The recording includes virtually all of the music heard in the show – plus one bonus track, Paris Est Libéré – and, with exactly the same cast, retains a sound strikingly true to the live experience. This means that we actually hear snippets of radio broadcasts, gunshots and bombs falling during the songs.
The opening number, Come One, Come All, certainly gains something from a second listening. Summarising the story, it contains an underlying sense of real menace and foreboding, before punching home its verdict on Marguerite with the lines: 'She burnt her candles, she craved attention.' The song, however, lacks stylistic integrity. It has so obviously been constructed to make a series of narrative points, and is not nearly as powerful as it needs to be. Things don't improve much with Let the World Turn which has a weaker tune, and is too focused on establishing the background to the drama to work on its own as a song.
Things improve considerably with the pleasing melody of Jazz Time and the two renditions of China Doll. The first is sung by Marguerite herself (the wonderful Ruthie Henshall) and the second by her young lover, Armand (played by Julian Ovenden). This song is one of the musical's strongest and to hear it sung by two different, but equally powerful, voices, is very rewarding.

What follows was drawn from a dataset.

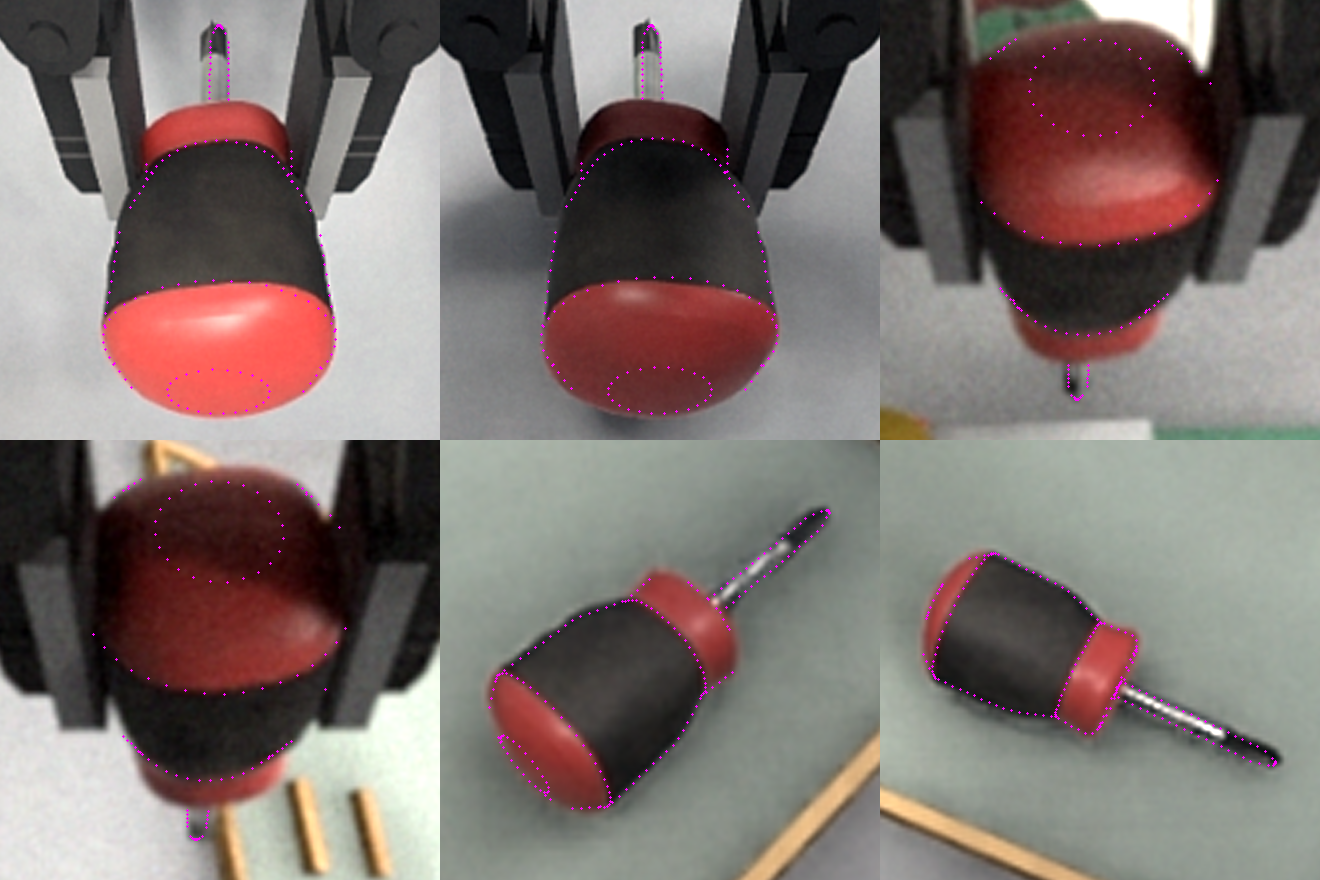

But, after this highpoint, things take a sharp downturn. The songs become increasingly mediocre and too many of the early melodies are reprised (often more than once). Without the necessary context, they simply grow monotonous, and though the songs are pleasing to hear once, they are simply too weak to sustain an entire show. Of course, any cast recording may suffer a little from the removal of the narrative thrust and the visual drama, but this problem is accentuated in the case of Marguerite given that its dramatic elements were always much stronger than its music.
Henshall's voice is as good as ever, and those who found the show more appealing than I will doubtless be excited by the chance to own this. But, to my mind, the recording served to emphasis the show's main flaws: the weakness of the score and the imbalance between the dramatic and musical elements of the show.